Economic self-reliance enhances empowerment of rural women

After achieving economic self-reliance, hundreds of distressed rural women have set up a glaring example in empowering them in northern Bangladesh through contributing a lot towards attaining sustainable social uplift.

These successful women had to live under miseries with their family members due to abject poverty even a decade ago and they are now sending their children to schools though they never thought about education of their kids in the pasts.

At the same time, they have achieved sanitation coverage, raised their voice against social curses like repression, child marriage, dowry, polygamy, superstitions and have adopted proper family planning to reduce population growth rate.

Because of their appreciable awareness, the number of maternal and neonatal deaths, malnutrition of the children, women and pregnant women has also been reduced to the minimum everywhere including remote and hardly reachable char areas.

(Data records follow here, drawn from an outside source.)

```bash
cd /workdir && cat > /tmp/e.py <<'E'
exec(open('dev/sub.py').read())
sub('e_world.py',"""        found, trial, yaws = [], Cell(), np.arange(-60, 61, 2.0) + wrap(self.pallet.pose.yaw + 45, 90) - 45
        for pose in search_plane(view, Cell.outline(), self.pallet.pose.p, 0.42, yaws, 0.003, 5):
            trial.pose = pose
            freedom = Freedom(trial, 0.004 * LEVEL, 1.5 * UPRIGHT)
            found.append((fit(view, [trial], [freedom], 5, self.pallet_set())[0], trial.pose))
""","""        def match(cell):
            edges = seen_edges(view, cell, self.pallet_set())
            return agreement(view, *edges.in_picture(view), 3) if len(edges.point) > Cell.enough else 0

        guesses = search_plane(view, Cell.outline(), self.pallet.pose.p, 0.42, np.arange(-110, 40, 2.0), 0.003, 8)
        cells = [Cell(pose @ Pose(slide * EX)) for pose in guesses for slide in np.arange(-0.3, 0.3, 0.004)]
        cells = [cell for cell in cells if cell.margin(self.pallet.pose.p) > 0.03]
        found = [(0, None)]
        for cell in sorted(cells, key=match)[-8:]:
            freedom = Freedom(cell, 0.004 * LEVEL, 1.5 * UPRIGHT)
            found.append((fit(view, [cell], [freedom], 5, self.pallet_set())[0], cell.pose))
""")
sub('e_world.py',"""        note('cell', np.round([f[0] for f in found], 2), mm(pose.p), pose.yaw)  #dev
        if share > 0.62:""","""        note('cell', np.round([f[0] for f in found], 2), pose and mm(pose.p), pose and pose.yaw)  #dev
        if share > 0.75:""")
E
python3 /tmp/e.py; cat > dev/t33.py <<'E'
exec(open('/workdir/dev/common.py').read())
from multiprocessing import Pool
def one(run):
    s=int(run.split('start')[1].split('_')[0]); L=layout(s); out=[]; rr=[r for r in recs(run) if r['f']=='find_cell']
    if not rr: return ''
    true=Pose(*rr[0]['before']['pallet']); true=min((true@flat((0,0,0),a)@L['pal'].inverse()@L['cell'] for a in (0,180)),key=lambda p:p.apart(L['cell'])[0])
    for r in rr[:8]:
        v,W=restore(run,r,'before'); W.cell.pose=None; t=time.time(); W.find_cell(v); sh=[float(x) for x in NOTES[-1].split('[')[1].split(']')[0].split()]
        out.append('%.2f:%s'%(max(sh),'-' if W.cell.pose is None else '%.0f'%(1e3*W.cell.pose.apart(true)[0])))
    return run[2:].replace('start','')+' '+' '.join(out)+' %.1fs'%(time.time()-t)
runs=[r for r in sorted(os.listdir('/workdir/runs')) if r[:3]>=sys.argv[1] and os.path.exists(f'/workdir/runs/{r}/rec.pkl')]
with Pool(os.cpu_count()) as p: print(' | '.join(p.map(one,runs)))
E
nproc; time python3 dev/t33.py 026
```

Talking to BSS, the successful women said it became possible only after attaining economic self-reliance through their hard endevours at their own or under the assistances of various ongoing programmes of the government, NGOs, donor agencies etc.

They expressed confidence that the women could become the driving force in attaining cent percent literacy for their children completely stopping school dropouts if all of the downtrodden womenfolk could be made economically solvent.

Successful women Ful Banu, Parveen, Jasmine, Kohinoor, Chhoki Begum, Rashida and Shyamoli of different Rangpur villages narrated their success stories and stressed for ensuring equal rights of the womenfolk through empowering them economically.

They have achieved success through sewing handloom garments, animal husbandry, rearing poultry birds, plucking green tea leaves, selling their labours as farm- labourers, homestead gardening, farming fruits, spices, fish and agri-activities etc.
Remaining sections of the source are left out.